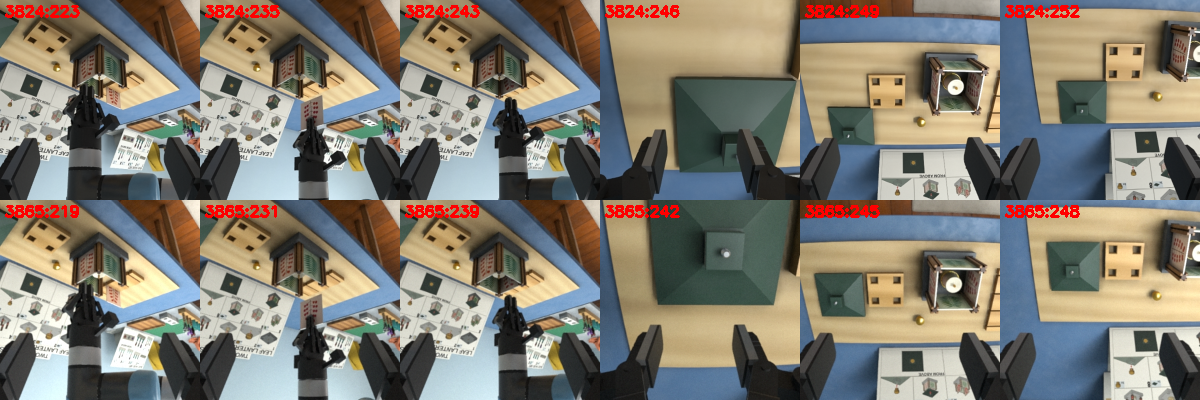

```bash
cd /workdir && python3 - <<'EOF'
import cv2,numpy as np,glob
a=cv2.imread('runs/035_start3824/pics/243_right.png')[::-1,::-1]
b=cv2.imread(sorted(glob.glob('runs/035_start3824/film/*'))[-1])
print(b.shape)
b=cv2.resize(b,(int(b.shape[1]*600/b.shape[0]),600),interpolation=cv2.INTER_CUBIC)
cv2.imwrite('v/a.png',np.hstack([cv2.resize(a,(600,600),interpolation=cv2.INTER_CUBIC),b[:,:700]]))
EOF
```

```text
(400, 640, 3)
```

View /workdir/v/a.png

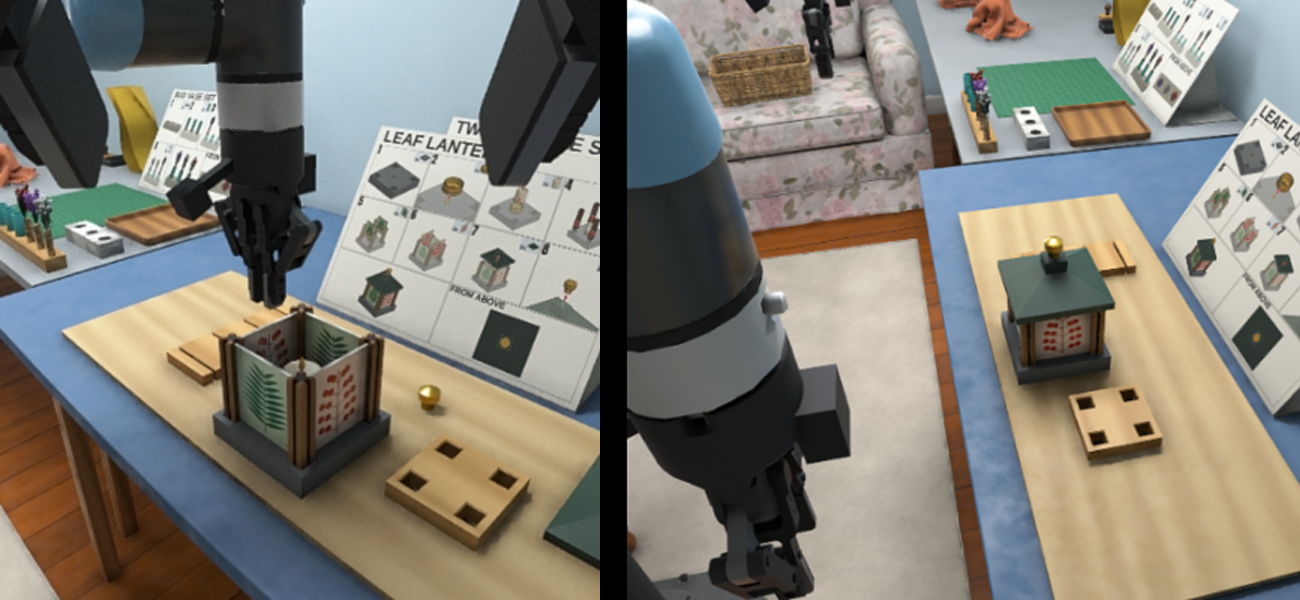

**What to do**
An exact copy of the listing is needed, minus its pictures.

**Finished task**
```bash
cd /workdir && python3 - <<'EOF'
import cv2,numpy as np,glob
a=cv2.imread('runs/035_start3824/pics/243_right.png')[::-1,::-1]
b=cv2.imread(sorted(glob.glob('runs/035_start3824/film/*'))[-1])
print(b.shape)
b=cv2.resize(b,(int(b.shape[1]*600/b.shape[0]),600),interpolation=cv2.INTER_CUBIC)
cv2.imwrite('v/a.png',np.hstack([cv2.resize(a,(600,600),interpolation=cv2.INTER_CUBIC),b[:,:700]]))
EOF
```

```text
(400, 640, 3)
```

View /workdir/v/a.png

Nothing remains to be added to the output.